How to Create Your Own Workout Plan

Video Transcript

In today’s transformation coaching session you will learn how to set a goal and put a plan in place to achieve it!

Now Ant loves a good quote, so take it away Ant!

Ok, here goes….

“Fail to Plan, Plan to Fail”

“A goal without a plan, is just a wish”

“If it’s important to you, you will find a way. If it is not, you will find an excuse!”

Now the unfortunate thing is that these are all true.

We like to keep it simple. We use 3 w’s to help us get there

What, Why & Work

What you want, specifically.

Remember you can’t hit a target if you don’t know what you are aiming for.

Ooooooh good one

Why you want it.

Attach some meaning to it.

How would you feel if you didn’t achieve your goal? Visualise yourself not achieving your goal and notice how this makes you feel.

Now visualise yourself achieving your goal and notice how good this makes you feel.

Ok, so you have your what and you know your why, now you need to work towards it.
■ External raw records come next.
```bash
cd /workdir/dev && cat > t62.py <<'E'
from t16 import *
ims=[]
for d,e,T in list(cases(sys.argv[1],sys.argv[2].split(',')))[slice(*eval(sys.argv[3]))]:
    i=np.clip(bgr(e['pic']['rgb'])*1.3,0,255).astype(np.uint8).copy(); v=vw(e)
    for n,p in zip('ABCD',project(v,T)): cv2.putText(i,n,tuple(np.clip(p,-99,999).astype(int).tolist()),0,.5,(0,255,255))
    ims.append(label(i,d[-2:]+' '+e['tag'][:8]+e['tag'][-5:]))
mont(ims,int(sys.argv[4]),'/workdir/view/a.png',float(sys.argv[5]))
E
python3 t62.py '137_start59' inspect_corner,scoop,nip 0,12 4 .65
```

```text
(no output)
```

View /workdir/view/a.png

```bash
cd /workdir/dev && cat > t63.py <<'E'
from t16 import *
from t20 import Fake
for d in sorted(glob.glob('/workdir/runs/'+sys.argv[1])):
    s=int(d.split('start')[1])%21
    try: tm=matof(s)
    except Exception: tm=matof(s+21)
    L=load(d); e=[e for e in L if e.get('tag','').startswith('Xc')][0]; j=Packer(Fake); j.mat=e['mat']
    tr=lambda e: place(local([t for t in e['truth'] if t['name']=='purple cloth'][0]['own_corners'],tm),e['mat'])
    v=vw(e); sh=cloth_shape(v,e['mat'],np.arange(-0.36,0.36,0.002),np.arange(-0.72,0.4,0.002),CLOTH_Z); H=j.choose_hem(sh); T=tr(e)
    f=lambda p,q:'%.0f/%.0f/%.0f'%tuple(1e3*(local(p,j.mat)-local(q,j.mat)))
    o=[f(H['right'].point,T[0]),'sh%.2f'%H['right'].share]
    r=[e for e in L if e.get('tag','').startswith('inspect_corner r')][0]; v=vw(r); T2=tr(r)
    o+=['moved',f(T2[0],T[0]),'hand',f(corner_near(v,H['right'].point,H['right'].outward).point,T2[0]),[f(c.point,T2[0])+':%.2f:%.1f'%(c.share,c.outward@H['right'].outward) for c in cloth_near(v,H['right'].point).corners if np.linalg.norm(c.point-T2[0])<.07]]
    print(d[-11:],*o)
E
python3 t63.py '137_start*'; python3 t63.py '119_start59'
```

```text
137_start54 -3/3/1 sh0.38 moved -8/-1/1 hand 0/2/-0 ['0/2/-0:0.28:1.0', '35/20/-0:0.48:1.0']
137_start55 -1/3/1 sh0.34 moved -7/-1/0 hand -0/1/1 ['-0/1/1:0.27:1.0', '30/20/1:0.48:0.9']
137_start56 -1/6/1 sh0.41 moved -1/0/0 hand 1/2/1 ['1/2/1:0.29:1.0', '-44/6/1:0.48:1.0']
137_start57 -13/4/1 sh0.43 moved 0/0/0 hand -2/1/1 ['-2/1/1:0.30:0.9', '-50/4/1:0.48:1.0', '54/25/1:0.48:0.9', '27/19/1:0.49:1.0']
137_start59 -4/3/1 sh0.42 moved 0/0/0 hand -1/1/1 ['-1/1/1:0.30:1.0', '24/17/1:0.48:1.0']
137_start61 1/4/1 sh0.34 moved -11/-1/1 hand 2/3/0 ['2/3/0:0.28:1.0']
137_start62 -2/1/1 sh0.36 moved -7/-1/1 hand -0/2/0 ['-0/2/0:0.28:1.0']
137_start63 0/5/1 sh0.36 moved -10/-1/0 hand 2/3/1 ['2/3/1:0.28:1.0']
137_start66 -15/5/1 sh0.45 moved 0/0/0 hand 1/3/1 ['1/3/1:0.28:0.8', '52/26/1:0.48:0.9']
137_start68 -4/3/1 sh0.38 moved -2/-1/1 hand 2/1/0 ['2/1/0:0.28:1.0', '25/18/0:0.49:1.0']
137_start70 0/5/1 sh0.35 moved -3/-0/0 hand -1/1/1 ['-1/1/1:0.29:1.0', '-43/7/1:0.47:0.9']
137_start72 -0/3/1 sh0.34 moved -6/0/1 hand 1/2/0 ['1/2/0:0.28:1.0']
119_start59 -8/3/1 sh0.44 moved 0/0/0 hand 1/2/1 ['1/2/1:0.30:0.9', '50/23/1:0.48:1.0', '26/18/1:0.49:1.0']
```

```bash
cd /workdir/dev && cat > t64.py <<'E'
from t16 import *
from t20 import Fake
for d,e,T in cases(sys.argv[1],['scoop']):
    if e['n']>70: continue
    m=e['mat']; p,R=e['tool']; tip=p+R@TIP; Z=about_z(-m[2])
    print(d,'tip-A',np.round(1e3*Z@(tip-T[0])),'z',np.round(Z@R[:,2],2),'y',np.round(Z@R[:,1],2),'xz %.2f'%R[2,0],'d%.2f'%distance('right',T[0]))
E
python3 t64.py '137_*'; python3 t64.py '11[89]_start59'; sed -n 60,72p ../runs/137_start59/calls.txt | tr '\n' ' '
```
The plan won’t work if you don’t. It doesn’t matter how good the plan is or your trainer, the only one who can do the work to achieve your goals, is you!

Remember for every goal, there is a price to pay – the only question is “ are you willing to pay the price?”

Now, remember goals should be SMART.

Specific, Measurable, Action Orientated, Realistic & Timed


Your goal needs to be as detailed as possible. You can’t just say lose weight and tone up. It’s too vague. Sure if you weigh yourself, then go to the bathroom and weigh yourself again, you will have lost weight. Sorted! Goal accomplished. Is this what you really meant?

So pick a specific target, for example, 5lbs in 5 weeks.


If you don’t know where you are starting from, how will you know when you get there? So measure yourself at the start and then you can track your progress. If you don’t know what you weigh now, how will you know when you lose 5 lbs?

The same goes with any other measurements like body fat, circumference and even strength.

Action Orientated

As we said before, the plan won’t work unless you do. You need to take action in the direction of your goal. It’s alright saying I want to travel abroad but if I don’t actually go to the airport I am never going to get there. Set your goal and work towards it.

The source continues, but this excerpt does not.